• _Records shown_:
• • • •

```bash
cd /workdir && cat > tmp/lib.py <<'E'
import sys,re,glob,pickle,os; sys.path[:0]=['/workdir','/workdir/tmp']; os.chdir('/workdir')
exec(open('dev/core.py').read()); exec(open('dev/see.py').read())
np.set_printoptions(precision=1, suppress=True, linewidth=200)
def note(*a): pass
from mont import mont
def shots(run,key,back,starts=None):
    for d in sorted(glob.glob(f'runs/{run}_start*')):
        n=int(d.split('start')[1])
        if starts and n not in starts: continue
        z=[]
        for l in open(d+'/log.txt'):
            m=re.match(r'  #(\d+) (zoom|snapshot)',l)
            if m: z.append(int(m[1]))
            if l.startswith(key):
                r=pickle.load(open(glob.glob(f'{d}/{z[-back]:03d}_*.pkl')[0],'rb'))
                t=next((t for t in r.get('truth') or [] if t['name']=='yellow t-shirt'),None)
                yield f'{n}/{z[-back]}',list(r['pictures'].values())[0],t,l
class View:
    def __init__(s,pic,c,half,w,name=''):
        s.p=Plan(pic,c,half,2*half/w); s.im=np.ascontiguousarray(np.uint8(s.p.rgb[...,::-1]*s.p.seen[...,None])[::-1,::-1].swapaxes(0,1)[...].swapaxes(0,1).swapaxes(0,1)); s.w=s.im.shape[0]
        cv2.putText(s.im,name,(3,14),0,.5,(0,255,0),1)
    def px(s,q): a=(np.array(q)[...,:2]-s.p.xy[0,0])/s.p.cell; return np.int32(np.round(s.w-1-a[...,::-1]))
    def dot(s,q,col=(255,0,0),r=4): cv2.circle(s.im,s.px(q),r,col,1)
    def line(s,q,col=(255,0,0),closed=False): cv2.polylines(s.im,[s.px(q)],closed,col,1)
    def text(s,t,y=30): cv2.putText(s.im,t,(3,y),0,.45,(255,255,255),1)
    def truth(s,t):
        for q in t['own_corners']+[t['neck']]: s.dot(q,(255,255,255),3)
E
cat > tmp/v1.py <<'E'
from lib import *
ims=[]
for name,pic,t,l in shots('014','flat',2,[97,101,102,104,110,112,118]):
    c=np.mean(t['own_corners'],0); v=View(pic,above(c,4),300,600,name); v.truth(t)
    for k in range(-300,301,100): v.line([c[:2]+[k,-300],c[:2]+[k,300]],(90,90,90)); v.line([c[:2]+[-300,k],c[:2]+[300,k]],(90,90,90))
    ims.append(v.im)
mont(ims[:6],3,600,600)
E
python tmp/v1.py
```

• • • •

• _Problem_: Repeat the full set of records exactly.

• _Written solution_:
```bash
cd /workdir && cat > tmp/lib.py <<'E'
import sys,re,glob,pickle,os; sys.path[:0]=['/workdir','/workdir/tmp']; os.chdir('/workdir')
exec(open('dev/core.py').read()); exec(open('dev/see.py').read())
np.set_printoptions(precision=1, suppress=True, linewidth=200)
def note(*a): pass
from mont import mont
def shots(run,key,back,starts=None):
    for d in sorted(glob.glob(f'runs/{run}_start*')):
        n=int(d.split('start')[1])
        if starts and n not in starts: continue
        z=[]
        for l in open(d+'/log.txt'):
            m=re.match(r'  #(\d+) (zoom|snapshot)',l)
            if m: z.append(int(m[1]))
            if l.startswith(key):
                r=pickle.load(open(glob.glob(f'{d}/{z[-back]:03d}_*.pkl')[0],'rb'))
                t=next((t for t in r.get('truth') or [] if t['name']=='yellow t-shirt'),None)
                yield f'{n}/{z[-back]}',list(r['pictures'].values())[0],t,l
class View:
    def __init__(s,pic,c,half,w,name=''):
        s.p=Plan(pic,c,half,2*half/w); s.im=np.ascontiguousarray(np.uint8(s.p.rgb[...,::-1]*s.p.seen[...,None])[::-1,::-1].swapaxes(0,1)[...].swapaxes(0,1).swapaxes(0,1)); s.w=s.im.shape[0]
        cv2.putText(s.im,name,(3,14),0,.5,(0,255,0),1)
    def px(s,q): a=(np.array(q)[...,:2]-s.p.xy[0,0])/s.p.cell; return np.int32(np.round(s.w-1-a[...,::-1]))
    def dot(s,q,col=(255,0,0),r=4): cv2.circle(s.im,s.px(q),r,col,1)
    def line(s,q,col=(255,0,0),closed=False): cv2.polylines(s.im,[s.px(q)],closed,col,1)
    def text(s,t,y=30): cv2.putText(s.im,t,(3,y),0,.45,(255,255,255),1)
    def truth(s,t):
        for q in t['own_corners']+[t['neck']]: s.dot(q,(255,255,255),3)
E
cat > tmp/v1.py <<'E'
from lib import *
ims=[]
for name,pic,t,l in shots('014','flat',2,[97,101,102,104,110,112,118]):
    c=np.mean(t['own_corners'],0); v=View(pic,above(c,4),300,600,name); v.truth(t)
    for k in range(-300,301,100): v.line([c[:2]+[k,-300],c[:2]+[k,300]],(90,90,90)); v.line([c[:2]+[-300,k],c[:2]+[300,k]],(90,90,90))
    ims.append(v.im)
mont(ims[:6],3,600,600)
E
python tmp/v1.py
```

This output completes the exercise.